Have been pondering over a theory about Johnson's behaviour. Tl;dr - it could possibly represent a better recongition of the realities of the current Commons and may even offer one of the few routes to winning a Commons majority for (some kind of) deal
The basic Commons prob since June 2017: There is a majority *against* no deal (in theory), and there is a majority for (any) dal over no deal in a binary choice, but there is never a majority for any deal over no deal provided a third option exists: delay
Any Conservative PM seeking Brexit faces the same basic problem: 1. Enough MPs on their own benches will vote against any actually achieable deal (ERG "Spartans" and often DUP too) 2. Therefore any achievable deal must find votes elsewhere...
3. The only feasible source of such votes is Labour MPs who for various reasons either want Brexit in principle, or would vote for a deal to prevent no deal.
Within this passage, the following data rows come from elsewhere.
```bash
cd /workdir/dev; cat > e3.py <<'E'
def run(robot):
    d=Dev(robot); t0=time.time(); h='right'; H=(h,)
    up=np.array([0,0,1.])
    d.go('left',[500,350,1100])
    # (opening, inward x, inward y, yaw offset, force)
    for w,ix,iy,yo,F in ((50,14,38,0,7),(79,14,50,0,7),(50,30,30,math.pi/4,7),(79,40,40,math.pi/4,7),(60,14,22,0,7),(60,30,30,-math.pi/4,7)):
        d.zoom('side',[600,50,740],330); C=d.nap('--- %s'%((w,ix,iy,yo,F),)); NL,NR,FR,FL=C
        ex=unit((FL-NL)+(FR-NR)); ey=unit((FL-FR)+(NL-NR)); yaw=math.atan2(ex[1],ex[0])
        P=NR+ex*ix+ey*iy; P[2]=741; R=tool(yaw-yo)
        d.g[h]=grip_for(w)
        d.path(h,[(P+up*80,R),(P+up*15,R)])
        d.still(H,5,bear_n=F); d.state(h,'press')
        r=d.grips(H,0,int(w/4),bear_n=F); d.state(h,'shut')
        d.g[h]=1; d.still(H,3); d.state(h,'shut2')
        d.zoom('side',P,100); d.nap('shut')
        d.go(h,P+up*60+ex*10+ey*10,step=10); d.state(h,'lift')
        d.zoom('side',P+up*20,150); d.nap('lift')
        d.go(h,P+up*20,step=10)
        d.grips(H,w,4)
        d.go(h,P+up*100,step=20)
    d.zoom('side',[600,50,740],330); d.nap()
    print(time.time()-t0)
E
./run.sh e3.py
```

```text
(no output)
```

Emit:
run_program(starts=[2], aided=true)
The only route to a majority for *any* deal in this Commons runs through the Labour backbences
4. 4. But Lab MPs won't vote for Con Brexit (because partisanship) so long as the "St Augustine" option - "Oh Lord, let us Leave, but not yet". No Lab MP wants to enable a "Tory Brexit". Provided they feel some mechanism exists to stop no deal, they won't vote for it
5. Theresa May's experiences from last summer onwards tested this thesis to destruction. No achievable iteration of her deal could get a majority on her benches. No offers or maneuvres could win Lab votes provided delay was a credible alternative
6. So, if you are the new PM, having watched the old one crash on these rocks, the logical thing to do is to try and squeeze the rebellion on yr own side while also forcing Brexit-leaning Lab MPs to see the choice before them as binary: "this deal or no deal"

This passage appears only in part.